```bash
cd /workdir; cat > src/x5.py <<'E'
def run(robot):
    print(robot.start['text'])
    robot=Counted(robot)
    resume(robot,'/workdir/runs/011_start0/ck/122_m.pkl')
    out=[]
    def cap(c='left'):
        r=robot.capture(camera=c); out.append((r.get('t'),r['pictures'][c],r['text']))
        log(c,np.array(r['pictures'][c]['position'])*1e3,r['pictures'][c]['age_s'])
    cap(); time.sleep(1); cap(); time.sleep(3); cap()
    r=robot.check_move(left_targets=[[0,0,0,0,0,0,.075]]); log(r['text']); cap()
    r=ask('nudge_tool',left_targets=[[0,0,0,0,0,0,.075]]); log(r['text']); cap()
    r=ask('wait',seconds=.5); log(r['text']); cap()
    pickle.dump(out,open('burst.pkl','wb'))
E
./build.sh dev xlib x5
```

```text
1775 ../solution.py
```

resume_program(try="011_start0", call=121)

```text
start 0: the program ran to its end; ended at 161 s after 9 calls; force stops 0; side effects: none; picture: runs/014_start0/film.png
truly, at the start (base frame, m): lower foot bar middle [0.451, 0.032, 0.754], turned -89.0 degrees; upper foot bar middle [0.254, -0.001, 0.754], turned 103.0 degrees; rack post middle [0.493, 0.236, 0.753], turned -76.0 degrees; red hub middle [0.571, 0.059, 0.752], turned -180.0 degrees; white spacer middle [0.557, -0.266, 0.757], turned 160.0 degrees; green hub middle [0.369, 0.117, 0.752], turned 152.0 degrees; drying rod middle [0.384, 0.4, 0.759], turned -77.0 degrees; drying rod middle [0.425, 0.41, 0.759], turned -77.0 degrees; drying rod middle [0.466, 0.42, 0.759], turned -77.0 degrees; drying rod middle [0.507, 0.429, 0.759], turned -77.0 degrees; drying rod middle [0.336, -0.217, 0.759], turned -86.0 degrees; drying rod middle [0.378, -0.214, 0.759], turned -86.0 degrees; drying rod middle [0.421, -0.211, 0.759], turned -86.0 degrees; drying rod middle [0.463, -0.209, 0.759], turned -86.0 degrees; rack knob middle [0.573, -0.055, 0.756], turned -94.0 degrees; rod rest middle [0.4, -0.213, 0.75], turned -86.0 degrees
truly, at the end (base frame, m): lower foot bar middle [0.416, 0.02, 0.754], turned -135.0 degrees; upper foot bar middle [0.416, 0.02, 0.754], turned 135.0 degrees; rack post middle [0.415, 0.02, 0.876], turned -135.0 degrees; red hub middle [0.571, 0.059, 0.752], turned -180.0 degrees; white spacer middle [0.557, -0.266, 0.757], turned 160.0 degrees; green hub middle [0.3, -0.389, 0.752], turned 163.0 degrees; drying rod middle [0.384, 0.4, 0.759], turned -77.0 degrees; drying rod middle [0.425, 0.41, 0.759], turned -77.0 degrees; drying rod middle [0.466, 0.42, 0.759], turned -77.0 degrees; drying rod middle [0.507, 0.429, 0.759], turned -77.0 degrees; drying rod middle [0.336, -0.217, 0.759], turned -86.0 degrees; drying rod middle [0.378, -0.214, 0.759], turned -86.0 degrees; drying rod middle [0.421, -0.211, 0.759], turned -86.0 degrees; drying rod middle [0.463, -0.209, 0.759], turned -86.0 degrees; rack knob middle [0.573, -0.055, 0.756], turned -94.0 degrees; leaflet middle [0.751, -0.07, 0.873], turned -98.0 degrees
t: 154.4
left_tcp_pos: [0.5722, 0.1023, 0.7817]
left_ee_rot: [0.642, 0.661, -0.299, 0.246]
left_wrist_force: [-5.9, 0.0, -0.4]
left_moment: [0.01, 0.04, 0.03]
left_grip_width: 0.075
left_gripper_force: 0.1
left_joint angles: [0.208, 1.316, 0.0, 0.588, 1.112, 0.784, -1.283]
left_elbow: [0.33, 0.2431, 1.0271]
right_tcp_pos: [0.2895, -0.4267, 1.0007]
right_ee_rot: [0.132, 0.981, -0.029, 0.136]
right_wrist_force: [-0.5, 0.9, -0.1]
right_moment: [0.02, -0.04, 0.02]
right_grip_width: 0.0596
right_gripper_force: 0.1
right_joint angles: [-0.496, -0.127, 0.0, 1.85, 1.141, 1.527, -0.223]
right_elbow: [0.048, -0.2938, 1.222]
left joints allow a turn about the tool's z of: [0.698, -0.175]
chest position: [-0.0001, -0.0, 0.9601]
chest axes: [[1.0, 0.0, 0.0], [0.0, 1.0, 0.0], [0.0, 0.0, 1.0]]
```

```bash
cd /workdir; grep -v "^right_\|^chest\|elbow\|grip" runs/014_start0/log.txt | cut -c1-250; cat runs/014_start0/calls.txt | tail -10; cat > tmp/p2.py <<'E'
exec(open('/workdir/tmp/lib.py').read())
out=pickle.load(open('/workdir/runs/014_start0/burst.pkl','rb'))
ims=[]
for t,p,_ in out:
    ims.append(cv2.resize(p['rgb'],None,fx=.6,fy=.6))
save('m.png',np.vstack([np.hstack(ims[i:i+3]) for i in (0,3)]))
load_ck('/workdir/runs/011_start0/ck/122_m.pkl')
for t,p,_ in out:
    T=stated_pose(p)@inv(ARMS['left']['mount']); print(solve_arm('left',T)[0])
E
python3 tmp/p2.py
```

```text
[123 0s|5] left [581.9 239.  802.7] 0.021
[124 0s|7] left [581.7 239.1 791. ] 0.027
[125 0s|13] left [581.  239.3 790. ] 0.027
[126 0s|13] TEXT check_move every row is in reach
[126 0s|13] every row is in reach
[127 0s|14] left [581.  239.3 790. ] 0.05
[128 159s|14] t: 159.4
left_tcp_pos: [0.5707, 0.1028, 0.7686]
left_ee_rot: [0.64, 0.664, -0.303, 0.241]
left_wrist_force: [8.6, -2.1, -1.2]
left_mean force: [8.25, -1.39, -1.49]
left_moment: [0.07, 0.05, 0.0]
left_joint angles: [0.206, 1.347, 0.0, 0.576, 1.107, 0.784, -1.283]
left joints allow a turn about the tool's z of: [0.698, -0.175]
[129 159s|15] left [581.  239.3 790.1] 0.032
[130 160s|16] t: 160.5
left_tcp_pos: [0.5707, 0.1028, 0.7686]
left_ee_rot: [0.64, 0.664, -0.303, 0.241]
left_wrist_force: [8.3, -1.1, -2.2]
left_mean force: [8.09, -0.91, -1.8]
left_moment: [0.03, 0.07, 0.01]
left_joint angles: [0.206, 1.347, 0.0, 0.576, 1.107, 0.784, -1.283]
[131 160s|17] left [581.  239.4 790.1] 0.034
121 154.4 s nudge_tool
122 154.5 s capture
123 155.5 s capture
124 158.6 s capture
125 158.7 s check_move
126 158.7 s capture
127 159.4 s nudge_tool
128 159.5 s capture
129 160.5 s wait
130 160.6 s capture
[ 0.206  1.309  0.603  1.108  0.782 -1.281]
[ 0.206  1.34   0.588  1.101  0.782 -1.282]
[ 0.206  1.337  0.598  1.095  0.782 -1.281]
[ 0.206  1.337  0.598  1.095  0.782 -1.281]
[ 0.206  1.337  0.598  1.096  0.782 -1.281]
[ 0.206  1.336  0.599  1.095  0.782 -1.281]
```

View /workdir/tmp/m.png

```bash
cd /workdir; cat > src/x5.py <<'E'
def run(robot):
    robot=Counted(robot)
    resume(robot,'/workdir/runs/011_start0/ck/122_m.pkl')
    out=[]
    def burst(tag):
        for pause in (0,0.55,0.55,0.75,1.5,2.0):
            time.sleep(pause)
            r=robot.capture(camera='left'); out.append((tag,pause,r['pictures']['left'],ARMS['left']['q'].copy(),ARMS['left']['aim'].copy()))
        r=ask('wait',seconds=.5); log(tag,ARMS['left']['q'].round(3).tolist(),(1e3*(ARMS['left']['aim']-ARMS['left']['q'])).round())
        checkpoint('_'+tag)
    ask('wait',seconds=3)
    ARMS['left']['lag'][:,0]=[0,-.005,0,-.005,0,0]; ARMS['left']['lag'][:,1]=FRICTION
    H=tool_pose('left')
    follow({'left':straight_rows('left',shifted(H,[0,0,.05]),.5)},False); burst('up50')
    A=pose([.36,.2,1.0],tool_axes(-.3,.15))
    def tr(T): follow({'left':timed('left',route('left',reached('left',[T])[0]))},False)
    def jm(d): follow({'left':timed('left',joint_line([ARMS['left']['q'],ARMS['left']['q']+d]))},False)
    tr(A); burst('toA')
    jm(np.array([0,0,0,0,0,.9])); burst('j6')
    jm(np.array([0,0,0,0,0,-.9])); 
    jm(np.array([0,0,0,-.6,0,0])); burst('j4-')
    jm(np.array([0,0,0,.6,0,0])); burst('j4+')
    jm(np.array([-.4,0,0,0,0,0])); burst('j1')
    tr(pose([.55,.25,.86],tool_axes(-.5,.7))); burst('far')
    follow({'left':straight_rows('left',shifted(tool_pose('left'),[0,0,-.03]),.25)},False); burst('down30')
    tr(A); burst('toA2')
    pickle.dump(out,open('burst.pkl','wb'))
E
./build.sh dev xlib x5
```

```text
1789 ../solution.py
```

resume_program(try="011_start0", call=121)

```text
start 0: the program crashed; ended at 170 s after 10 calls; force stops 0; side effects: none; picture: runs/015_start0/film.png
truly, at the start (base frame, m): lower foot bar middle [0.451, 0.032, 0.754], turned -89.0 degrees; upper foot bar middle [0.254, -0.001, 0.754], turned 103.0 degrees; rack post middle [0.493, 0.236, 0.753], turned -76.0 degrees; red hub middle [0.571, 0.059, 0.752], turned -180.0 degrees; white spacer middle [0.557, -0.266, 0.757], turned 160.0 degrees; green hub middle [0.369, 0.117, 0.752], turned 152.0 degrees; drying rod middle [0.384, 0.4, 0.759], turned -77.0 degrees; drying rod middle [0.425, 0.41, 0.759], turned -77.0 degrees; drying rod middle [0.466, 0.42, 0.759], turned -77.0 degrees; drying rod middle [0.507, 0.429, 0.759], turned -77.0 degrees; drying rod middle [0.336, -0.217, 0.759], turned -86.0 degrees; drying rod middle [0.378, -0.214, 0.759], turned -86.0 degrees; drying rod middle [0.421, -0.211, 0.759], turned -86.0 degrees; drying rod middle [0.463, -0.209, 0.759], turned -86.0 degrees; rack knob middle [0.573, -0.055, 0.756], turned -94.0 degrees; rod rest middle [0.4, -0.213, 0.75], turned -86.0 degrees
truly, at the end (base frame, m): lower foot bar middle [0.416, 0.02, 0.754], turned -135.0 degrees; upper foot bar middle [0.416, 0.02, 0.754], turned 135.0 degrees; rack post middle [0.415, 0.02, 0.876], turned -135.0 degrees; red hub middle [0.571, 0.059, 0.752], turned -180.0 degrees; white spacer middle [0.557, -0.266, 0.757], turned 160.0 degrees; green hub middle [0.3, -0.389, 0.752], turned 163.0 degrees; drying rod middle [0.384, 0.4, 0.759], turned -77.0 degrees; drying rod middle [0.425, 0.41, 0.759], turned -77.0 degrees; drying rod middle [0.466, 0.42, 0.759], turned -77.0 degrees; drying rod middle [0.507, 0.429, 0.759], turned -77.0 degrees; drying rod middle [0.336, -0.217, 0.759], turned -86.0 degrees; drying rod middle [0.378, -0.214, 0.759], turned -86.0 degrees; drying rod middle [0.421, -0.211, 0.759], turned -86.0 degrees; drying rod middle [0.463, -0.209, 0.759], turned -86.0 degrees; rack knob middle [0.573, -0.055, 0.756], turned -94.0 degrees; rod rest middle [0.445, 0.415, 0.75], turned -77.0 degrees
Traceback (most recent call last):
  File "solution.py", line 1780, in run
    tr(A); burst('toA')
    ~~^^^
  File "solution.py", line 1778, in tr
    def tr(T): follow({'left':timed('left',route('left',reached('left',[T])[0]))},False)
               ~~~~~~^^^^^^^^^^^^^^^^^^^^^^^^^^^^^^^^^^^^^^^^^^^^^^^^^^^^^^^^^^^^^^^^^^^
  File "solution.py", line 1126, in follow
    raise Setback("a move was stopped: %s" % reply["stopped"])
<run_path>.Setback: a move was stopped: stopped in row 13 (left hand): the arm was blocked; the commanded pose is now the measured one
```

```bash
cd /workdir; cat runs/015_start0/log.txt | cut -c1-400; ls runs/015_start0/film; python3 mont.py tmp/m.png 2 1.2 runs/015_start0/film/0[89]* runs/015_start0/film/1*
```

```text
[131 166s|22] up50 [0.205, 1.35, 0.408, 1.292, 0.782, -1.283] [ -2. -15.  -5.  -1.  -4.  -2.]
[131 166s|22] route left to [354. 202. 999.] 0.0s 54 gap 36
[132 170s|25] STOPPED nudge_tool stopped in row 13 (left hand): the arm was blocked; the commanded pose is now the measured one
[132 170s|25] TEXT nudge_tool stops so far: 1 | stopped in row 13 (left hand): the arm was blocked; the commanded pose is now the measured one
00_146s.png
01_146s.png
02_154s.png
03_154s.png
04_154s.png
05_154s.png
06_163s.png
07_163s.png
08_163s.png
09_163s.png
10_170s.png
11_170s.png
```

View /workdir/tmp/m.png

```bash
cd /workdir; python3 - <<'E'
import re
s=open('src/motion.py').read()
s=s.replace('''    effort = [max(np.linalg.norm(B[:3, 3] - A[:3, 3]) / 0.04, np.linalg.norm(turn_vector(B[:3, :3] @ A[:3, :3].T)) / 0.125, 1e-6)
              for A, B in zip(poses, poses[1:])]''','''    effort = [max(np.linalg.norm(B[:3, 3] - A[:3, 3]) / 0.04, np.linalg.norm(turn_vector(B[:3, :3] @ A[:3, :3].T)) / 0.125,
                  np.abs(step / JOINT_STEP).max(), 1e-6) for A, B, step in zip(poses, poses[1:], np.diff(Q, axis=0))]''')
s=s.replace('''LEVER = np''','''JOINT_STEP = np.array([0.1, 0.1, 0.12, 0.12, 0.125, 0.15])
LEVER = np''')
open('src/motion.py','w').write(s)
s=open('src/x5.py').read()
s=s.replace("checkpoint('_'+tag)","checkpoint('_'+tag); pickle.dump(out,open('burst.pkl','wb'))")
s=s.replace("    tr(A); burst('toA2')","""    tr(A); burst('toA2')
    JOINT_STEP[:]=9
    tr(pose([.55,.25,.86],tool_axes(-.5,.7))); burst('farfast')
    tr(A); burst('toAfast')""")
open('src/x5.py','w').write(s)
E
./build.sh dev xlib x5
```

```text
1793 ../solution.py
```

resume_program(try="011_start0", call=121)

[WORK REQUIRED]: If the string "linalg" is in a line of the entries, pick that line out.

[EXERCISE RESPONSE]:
s=s.replace('''    effort = [max(np.linalg.norm(B[:3, 3] - A[:3, 3]) / 0.04, np.linalg.norm(turn_vector(B[:3, :3] @ A[:3, :3].T)) / 0.125, 1e-6)
              for A, B in zip(poses, poses[1:])]''','''    effort = [max(np.linalg.norm(B[:3, 3] - A[:3, 3]) / 0.04, np.linalg.norm(turn_vector(B[:3, :3] @ A[:3, :3].T)) / 0.125,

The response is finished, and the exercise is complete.